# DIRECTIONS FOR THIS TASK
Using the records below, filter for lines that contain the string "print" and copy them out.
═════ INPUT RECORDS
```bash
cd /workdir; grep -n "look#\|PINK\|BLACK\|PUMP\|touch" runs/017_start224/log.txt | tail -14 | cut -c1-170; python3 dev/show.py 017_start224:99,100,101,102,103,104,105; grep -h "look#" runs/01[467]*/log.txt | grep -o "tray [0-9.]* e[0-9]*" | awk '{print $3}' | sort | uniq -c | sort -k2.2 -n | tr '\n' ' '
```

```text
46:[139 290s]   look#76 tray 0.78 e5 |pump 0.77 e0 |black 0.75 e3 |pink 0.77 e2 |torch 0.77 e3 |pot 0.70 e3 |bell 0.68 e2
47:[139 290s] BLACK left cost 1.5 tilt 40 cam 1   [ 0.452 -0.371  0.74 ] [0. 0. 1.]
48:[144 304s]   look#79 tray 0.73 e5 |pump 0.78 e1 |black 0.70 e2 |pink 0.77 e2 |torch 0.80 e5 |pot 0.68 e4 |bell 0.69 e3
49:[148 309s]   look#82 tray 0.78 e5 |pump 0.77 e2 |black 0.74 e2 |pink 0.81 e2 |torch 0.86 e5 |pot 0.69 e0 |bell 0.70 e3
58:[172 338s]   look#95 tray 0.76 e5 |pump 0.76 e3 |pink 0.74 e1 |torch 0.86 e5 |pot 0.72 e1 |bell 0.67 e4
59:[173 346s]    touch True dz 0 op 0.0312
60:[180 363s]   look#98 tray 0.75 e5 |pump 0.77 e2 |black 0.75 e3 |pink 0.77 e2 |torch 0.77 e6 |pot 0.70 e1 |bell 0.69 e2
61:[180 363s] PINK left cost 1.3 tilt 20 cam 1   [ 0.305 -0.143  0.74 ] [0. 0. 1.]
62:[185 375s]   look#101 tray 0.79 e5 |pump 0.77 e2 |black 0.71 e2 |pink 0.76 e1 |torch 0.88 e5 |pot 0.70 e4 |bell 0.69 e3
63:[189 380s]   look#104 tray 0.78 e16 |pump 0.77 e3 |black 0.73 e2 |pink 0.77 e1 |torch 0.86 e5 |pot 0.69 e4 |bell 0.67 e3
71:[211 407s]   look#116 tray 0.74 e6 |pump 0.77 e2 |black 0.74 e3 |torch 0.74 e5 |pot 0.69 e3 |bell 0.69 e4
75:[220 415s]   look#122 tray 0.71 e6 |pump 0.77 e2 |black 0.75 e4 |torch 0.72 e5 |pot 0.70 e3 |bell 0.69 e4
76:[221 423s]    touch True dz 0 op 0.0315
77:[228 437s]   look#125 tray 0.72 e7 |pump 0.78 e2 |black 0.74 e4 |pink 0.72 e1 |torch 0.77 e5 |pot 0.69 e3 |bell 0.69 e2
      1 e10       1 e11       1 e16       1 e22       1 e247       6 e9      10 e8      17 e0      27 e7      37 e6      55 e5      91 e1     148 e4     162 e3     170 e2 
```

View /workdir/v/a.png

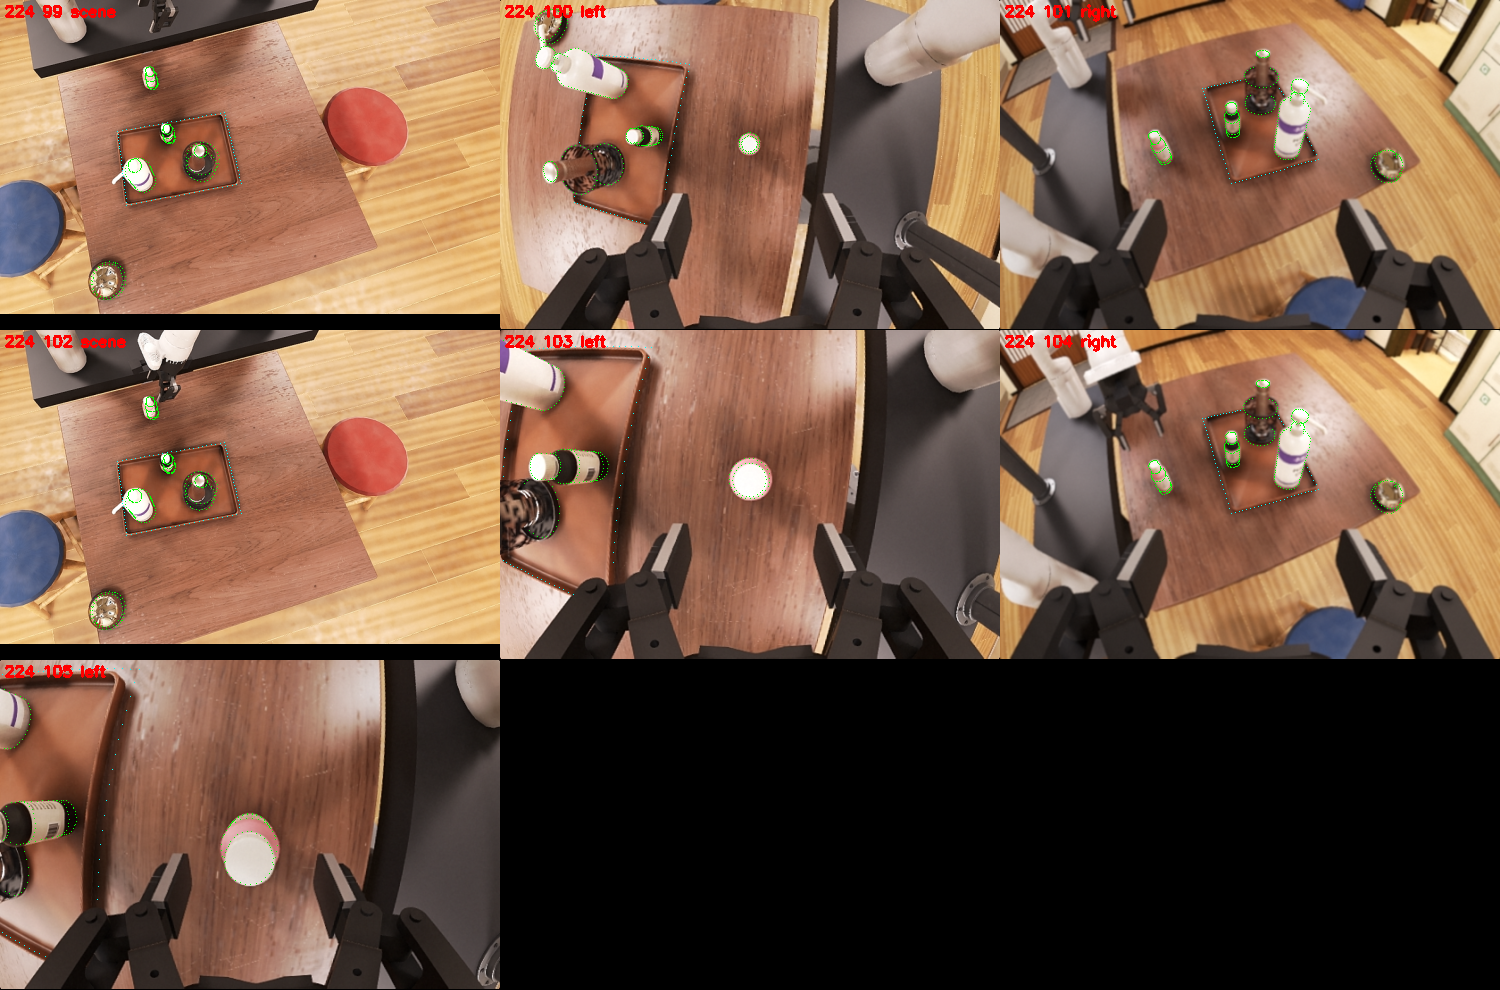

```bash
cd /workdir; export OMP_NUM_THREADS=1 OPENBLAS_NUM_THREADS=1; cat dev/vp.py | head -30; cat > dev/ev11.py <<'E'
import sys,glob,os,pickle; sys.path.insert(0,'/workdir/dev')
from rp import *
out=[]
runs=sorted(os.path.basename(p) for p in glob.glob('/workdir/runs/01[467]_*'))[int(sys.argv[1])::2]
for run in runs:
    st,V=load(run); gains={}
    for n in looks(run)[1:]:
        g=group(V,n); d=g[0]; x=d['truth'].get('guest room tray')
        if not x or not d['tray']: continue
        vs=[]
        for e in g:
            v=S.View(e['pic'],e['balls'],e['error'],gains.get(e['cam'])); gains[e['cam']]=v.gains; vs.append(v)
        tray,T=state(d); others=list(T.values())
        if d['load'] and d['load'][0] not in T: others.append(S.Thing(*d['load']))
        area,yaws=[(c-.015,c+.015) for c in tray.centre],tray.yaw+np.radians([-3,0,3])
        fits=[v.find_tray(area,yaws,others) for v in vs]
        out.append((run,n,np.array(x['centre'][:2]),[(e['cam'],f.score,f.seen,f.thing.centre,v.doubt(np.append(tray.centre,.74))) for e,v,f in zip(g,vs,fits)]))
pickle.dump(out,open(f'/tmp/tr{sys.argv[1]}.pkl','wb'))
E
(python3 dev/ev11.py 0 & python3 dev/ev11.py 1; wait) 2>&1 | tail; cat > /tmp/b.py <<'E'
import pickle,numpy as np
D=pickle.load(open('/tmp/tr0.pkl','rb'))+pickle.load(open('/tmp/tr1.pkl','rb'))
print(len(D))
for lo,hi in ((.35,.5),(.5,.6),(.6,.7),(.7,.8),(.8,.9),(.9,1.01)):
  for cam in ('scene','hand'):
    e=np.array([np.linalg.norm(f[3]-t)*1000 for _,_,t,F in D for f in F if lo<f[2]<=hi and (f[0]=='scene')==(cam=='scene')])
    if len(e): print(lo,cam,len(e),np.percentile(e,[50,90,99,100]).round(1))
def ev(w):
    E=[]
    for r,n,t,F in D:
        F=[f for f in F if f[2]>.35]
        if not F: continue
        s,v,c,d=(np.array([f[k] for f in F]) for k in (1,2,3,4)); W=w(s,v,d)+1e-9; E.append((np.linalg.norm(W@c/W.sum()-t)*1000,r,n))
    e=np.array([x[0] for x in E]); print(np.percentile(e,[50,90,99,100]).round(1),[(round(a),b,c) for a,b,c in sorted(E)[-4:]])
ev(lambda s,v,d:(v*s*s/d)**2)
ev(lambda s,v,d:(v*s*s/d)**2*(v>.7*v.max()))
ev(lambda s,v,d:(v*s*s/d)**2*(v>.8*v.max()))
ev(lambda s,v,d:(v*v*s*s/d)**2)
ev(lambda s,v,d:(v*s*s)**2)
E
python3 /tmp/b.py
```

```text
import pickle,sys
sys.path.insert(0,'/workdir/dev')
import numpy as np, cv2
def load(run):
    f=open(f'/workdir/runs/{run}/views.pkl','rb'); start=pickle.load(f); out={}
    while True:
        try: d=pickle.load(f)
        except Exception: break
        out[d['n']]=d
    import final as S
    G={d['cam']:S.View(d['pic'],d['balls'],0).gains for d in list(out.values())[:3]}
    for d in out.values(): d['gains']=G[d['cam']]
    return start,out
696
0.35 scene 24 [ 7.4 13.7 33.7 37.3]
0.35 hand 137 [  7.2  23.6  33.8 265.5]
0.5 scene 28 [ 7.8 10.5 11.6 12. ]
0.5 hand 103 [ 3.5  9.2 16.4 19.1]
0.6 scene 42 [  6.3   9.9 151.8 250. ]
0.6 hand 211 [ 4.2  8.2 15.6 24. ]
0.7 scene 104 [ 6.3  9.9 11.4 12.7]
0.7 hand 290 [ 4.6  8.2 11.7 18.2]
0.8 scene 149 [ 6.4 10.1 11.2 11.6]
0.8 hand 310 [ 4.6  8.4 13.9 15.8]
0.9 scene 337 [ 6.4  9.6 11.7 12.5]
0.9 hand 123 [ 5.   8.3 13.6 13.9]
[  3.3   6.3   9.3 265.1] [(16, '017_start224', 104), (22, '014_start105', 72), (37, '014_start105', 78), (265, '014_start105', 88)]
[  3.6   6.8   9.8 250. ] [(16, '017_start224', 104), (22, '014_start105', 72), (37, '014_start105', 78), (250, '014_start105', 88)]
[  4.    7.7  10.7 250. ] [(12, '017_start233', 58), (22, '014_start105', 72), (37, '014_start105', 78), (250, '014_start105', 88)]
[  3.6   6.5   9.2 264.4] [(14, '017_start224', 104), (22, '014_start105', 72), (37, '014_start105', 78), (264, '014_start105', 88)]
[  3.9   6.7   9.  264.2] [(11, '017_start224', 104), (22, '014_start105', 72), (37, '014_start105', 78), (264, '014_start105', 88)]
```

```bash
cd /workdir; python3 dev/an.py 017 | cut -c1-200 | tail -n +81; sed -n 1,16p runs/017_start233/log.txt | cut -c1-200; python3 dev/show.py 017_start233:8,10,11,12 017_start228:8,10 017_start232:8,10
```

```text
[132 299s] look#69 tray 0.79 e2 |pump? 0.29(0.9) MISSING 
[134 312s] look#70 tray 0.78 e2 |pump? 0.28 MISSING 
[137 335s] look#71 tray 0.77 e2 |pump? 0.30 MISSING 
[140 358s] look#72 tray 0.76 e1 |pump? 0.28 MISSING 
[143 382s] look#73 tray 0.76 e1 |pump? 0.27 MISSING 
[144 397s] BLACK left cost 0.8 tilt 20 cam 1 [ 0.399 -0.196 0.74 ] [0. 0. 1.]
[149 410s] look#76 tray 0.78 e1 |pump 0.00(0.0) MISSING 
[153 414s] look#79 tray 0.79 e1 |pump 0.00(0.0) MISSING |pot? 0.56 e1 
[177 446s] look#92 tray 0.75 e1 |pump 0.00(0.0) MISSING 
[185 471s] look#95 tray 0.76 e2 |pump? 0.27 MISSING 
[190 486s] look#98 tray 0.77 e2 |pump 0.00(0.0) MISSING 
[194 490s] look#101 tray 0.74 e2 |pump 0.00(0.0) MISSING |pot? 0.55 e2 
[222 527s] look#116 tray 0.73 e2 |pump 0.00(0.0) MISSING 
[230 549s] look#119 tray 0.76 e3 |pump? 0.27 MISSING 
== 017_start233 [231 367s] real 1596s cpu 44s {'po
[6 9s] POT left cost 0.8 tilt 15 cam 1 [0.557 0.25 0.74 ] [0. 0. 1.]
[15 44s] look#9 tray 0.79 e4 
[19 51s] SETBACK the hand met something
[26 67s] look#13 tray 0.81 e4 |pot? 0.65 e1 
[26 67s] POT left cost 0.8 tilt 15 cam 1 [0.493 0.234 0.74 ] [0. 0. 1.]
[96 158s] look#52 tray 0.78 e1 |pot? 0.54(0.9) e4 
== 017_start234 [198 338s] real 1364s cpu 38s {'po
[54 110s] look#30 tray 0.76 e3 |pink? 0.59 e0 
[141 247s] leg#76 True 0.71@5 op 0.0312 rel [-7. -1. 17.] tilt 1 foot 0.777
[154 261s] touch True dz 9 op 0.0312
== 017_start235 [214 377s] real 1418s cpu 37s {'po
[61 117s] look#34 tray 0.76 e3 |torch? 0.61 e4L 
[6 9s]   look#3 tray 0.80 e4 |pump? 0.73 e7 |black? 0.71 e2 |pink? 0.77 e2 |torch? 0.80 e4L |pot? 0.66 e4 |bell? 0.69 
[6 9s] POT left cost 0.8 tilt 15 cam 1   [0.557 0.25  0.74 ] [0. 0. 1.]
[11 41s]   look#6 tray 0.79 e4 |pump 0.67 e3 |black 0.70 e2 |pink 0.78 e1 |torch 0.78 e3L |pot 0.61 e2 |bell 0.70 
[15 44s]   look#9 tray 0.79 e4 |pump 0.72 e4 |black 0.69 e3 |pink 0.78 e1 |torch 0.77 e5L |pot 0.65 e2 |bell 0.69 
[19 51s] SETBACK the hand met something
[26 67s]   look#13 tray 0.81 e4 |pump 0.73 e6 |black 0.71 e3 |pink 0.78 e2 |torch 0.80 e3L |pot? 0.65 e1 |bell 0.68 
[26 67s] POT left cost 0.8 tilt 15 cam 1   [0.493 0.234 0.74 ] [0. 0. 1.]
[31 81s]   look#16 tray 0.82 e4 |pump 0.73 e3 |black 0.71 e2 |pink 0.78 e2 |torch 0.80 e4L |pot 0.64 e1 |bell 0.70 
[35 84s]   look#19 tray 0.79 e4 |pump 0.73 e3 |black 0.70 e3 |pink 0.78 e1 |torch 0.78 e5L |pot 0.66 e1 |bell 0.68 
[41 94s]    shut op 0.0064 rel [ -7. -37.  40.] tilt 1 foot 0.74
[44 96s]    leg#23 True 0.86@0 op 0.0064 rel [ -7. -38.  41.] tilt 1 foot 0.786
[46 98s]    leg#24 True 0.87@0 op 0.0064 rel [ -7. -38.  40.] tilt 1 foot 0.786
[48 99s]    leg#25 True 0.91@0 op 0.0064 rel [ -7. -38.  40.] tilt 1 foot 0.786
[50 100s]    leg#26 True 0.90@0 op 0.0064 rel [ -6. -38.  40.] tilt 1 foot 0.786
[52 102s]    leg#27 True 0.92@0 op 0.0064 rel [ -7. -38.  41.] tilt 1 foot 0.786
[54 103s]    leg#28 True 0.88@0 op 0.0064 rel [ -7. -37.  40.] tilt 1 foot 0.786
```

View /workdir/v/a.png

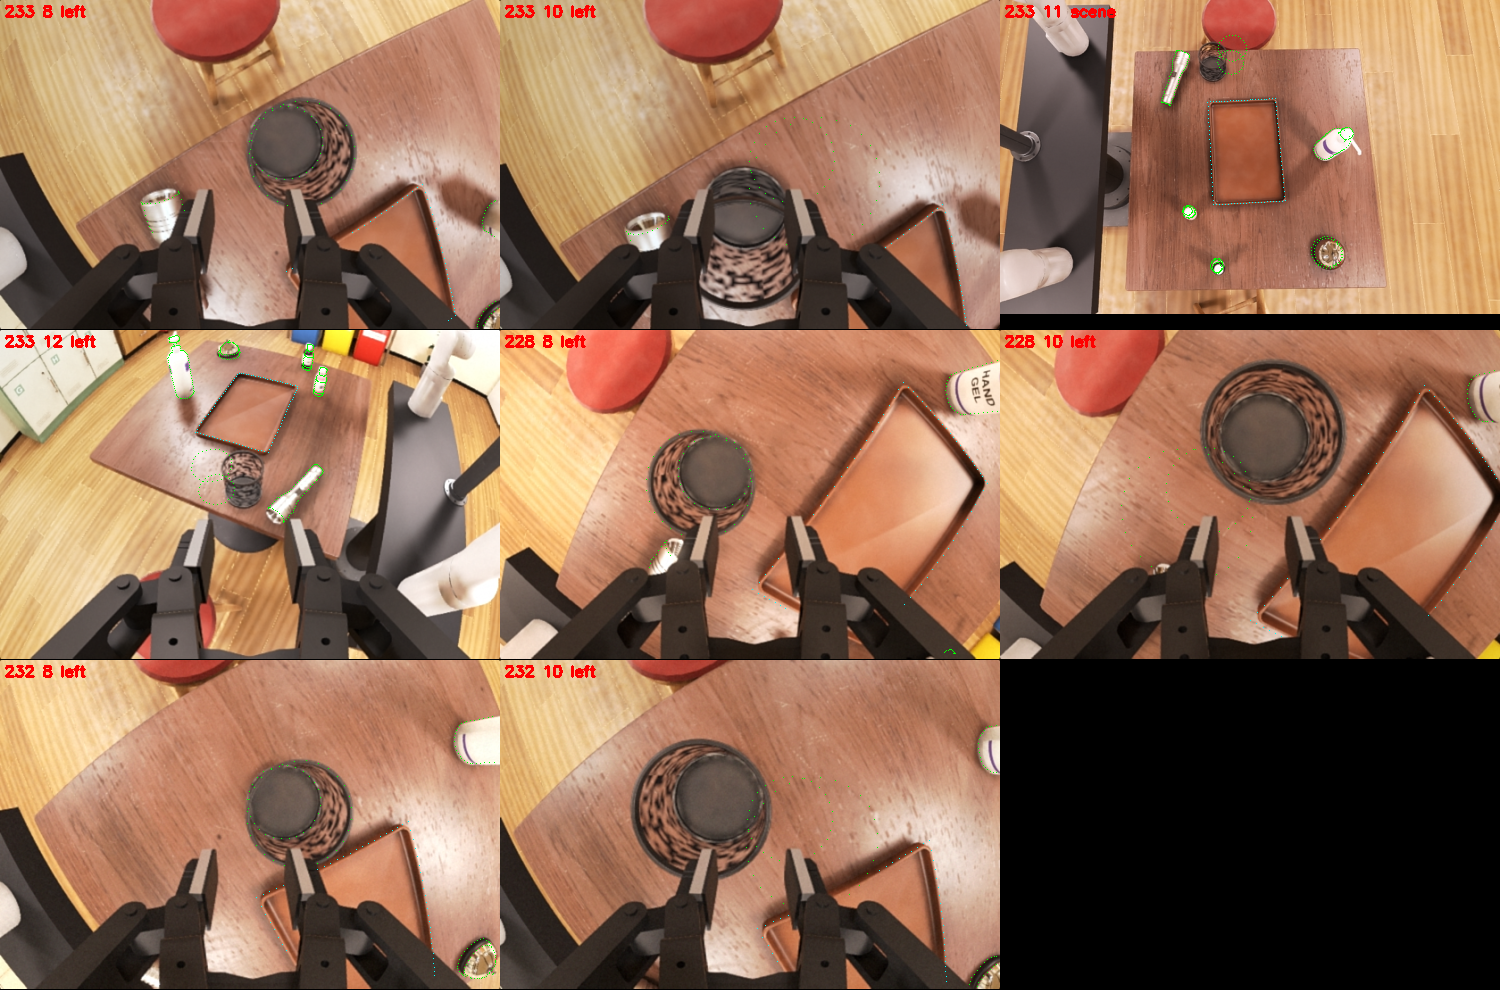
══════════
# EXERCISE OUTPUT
cd /workdir; grep -n "look#\|PINK\|BLACK\|PUMP\|touch" runs/017_start224/log.txt | tail -14 | cut -c1-170; python3 dev/show.py 017_start224:99,100,101,102,103,104,105; grep -h "look#" runs/01[467]*/log.txt | grep -o "tray [0-9.]* e[0-9]*" | awk '{print $3}' | sort | uniq -c | sort -k2.2 -n | tr '\n' ' '
print(len(D))
    if len(e): print(lo,cam,len(e),np.percentile(e,[50,90,99,100]).round(1))
    e=np.array([x[0] for x in E]); print(np.percentile(e,[50,90,99,100]).round(1),[(round(a),b,c) for a,b,c in sorted(E)[-4:]])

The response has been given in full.